Two weeks ago the economist had an article more or less making fun of people who think that Cell phones might pose a health hazard. To be clear, to date there has not been any conclusive evidence that cell phones are dangerous. Instead, based on the evidence provided by the book and the article I reference below, there appears to instead be a well organized attempt by the cell phone industry (specifically the Cellular Telecommunications & Internet Association (CTIA)) to make sure that the research done into cell phones health affects won't find anything wrong.
[Update: 10/11/2005 – A good article at Commercial Alert about Cell Phone Hazards to children.]
The first information source I use is a book with the disappointingly sensationalist title "Cell Phones – Invisible Hazards in the Wireless Age – An Insider's Alarming Discoveries About Cancer and Genetic Damage". The book was co-authored by Dr. George Carlo who used to head up CTIA's research efforts and a journalist by the name of Martin Schram. The book discusses two topics. The first topic is the potential health hazards of cell phones. Dr. Carlo describes, in easy to follow language, what health damage cell phones might cause and what evidence exists to believe the damage is occurring. The second topic is a description of Dr. Carlo's career and provides detailed allegations of how the CTIA has tried to bias the research being done on cell phone hazards to make sure nothing is found.
For example, one of the studies that Dr. Carlo worked with looked at brain cancer rates in people who use cell phones versus people who do not. The study found no difference in brain cancel rates. The trick however is that the study looked for all types of brain cancer located in any part of the brain. By looking for all types of cancer in all locations any real affect of cell phones would be drowned out because cell phone radiation can only penetrate a few inches into an adult's brain. So Dr. Carlo re-ran the data looking only for cancers that occur near the skull around the ears and controlled for which side of the head people used their cell phones. Sure enough, cell phone users had 2.4 times higher incidence of brain cancers near the skull around the ears then people who didn't regularly use cell phones. Unfortunately the study did not have enough participants to be conclusive but apparently did have enough to merit follow up. Follow up that, as far as I'm aware, has never happened in the U.S.
Recently the alumni magazine of the University of Washington published an excellent article about one of the researchers mentioned in Dr. Carlo's book – Dr. Henry Lai. Dr. Lai made the mistake of researching the 'wrong' kind of cell phone health hazards. The article provides Dr. Lai's account of the bribes and threats that were used to try to get him to stop his research.

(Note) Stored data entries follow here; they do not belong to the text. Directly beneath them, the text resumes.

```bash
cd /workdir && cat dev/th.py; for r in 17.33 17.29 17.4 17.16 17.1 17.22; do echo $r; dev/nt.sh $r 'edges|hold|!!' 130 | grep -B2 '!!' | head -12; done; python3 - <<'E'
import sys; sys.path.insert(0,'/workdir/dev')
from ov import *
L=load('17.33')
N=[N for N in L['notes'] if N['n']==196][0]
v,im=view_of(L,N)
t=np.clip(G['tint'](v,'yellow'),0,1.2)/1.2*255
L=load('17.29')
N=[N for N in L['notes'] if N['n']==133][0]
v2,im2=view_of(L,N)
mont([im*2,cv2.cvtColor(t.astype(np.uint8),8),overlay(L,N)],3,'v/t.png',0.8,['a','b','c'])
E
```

Are cell phones a health hazard? There seems to now be enough experimental evidence to reasonably conclude that cell phone radiation has biological side effects. Furthermore there also appears to be enough epidemiological evidence to conclude that it's likely that people are being harmed by cell phones. How much harm? How serious is the threat? Serious enough to require changes in behavior? We just don't know because the cell phone industry, if Dr. Carlo and Dr. Lai's allegations are true, are doing their best to make sure the right questions don't get asked.
A related concern is 802.11 and other forms of wireless Internet. While the radiation levels in wireless Internet are much lower than in cell phones they are also much more pervasive. Someone using 802.11 at home or at work is being constantly bombarded by active radiation non-stop. Are there potential health effects from long term low level exposure? No one knows because no one is looking.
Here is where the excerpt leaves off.